Chronic hepatitis C virus (HCV) infection causes liver disease, with those developing end-stage liver disease and hepatocellular carcinoma expected to double over the next decade. Whereas HCV infection can be cured in a proportion of patients, the determinants for treatment response are incompletely described. Characterising the complexity of virus/host interactions is essential for a complete understanding of the mechanisms underlying disease progression and treatment response. The programme combines clinical studies on the natural course of HCV infection with fundamental research that enables examination of the virus using in vitro models. Major elements of the programme are:
Patient Cohorts for Clinical and Fundamental Research – I am principal grant holder for HCV Research UK, a consortium funded by the Medical Research Foundation to recruit 10,000 infected patients from centres across the UK. Funding has established a clinical database and biorepository for research studies into natural infection. We have also created a local cohort, HCV Outcomes, for specific research projects.

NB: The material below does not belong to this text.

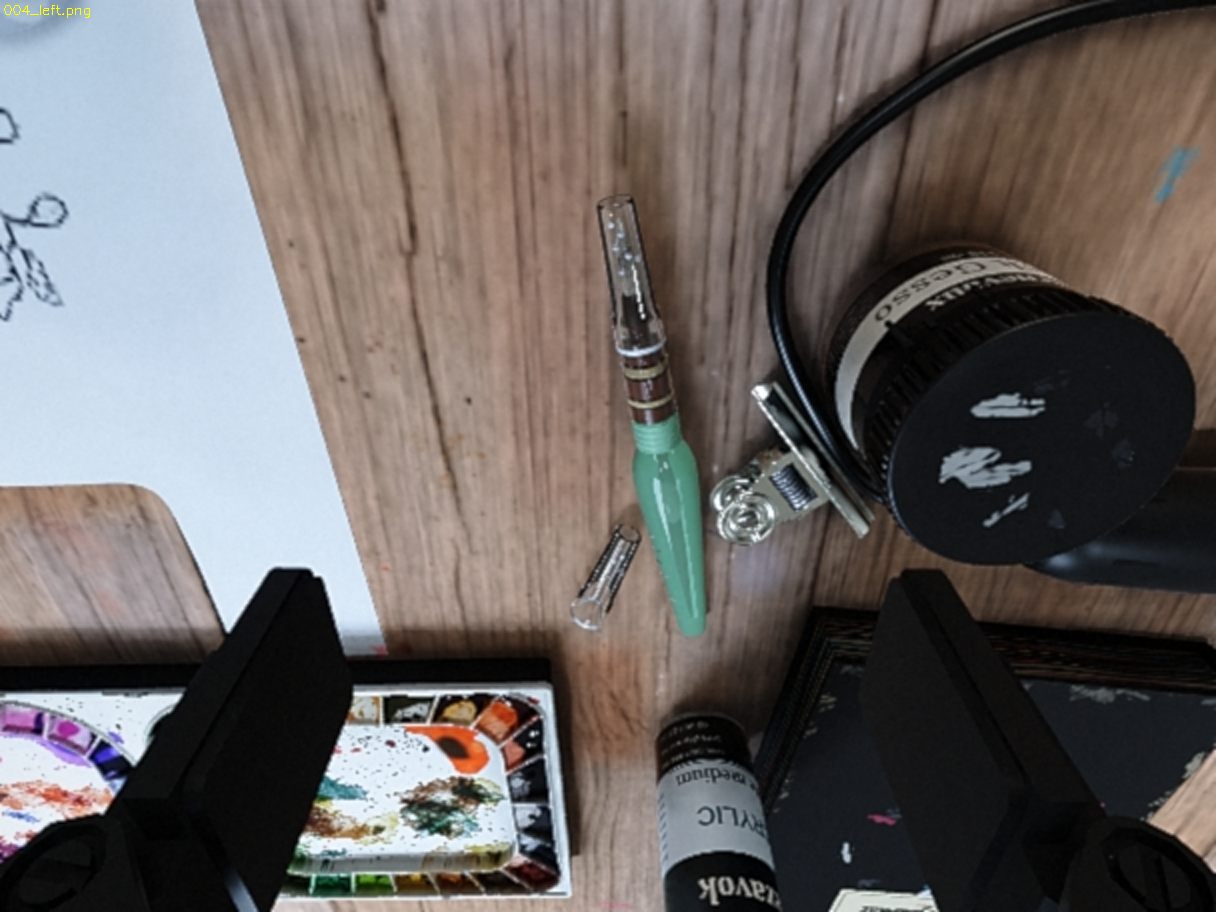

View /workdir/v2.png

Gene Expression Changes in HCV Genotype 1 and 3 Infection - There are 6 HCV genotypes (gts), two of which, gts1 and 3, are the most prevalent in the UK. The pattern of pathogenesis for these genotypes is not identical and they have different responses to pegylated interferon-alpha and ribavirin. Our transcriptomic and microarray studies have found alterations in gene expression between gt1 and gt3 in liver biopsies and PBMCs. This could identify genetic signatures related to disease progression and treatment response. Samples have also been analysed for markers of senescence since T-cell exhaustion occurs during chronic HCV infection. Such an approach aims to link HCV and enhanced biological ageing in infected patients.

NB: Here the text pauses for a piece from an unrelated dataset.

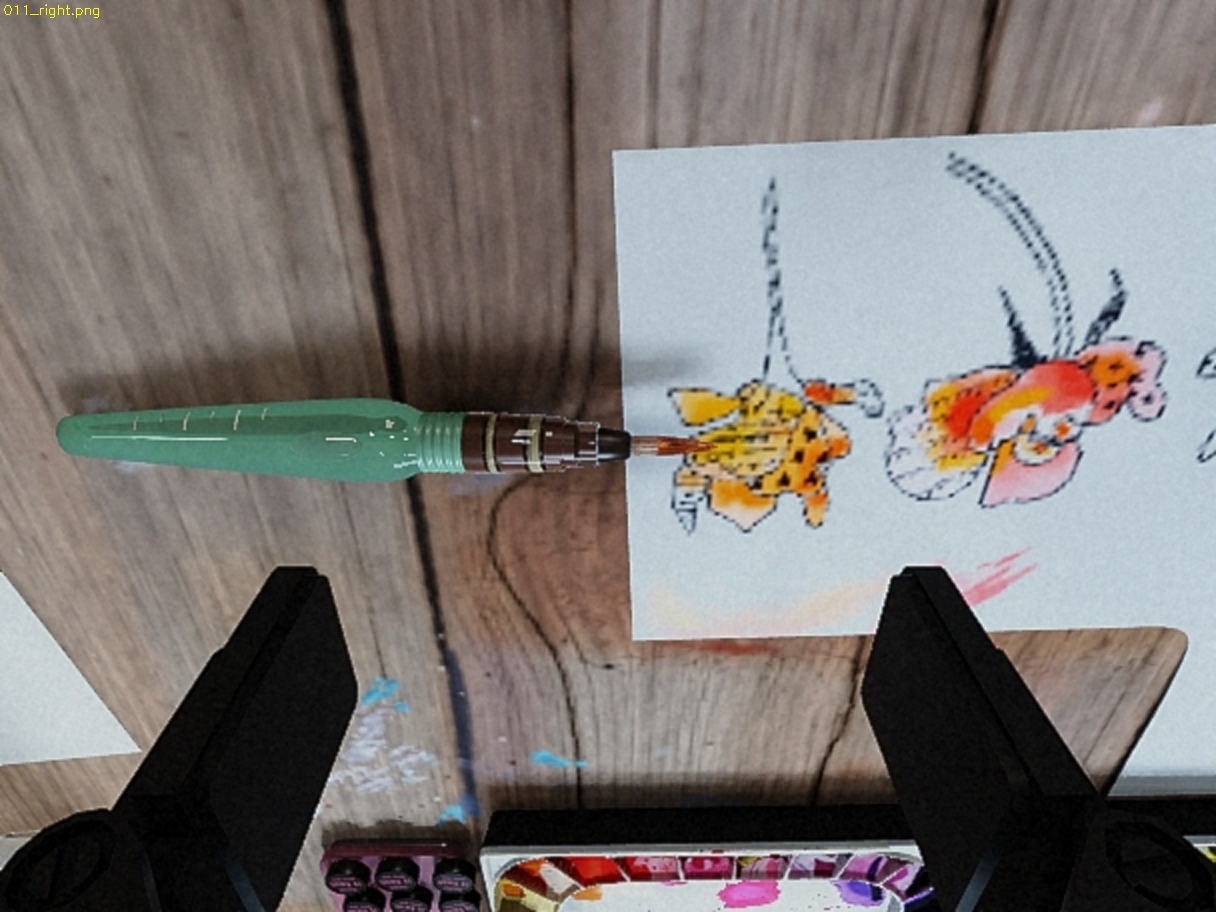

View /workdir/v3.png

The Effect of Infection on the T-cell Receptor Repertoire – T-cells are crucial for combating HCV. We are developing the technology to explore the T-cell receptor repertoire by high-throughput sequence methods to analyse T-cell populations that temporally change in different population groups (e.g. chronic vs cleared infection) and that recognise specific HCV antigens. These studies will be important for developing possible T-cell based vaccines.
Development of Systems to Examine HCV Infection - Model systems for studying HCV isolates have been restricted to HCV gts1 and 2 (strain JFH-1). Given the high prevalence of gt3 in the UK, we are creating gt3/gt2 chimeric constructs with the JFH-1 strain. This enables studies on gt3 isolates to examine i) the properties of quasispecies in natural infection, ii) sequences involved in evading intrinsic immune responses and iii) resistance to antiviral therapies.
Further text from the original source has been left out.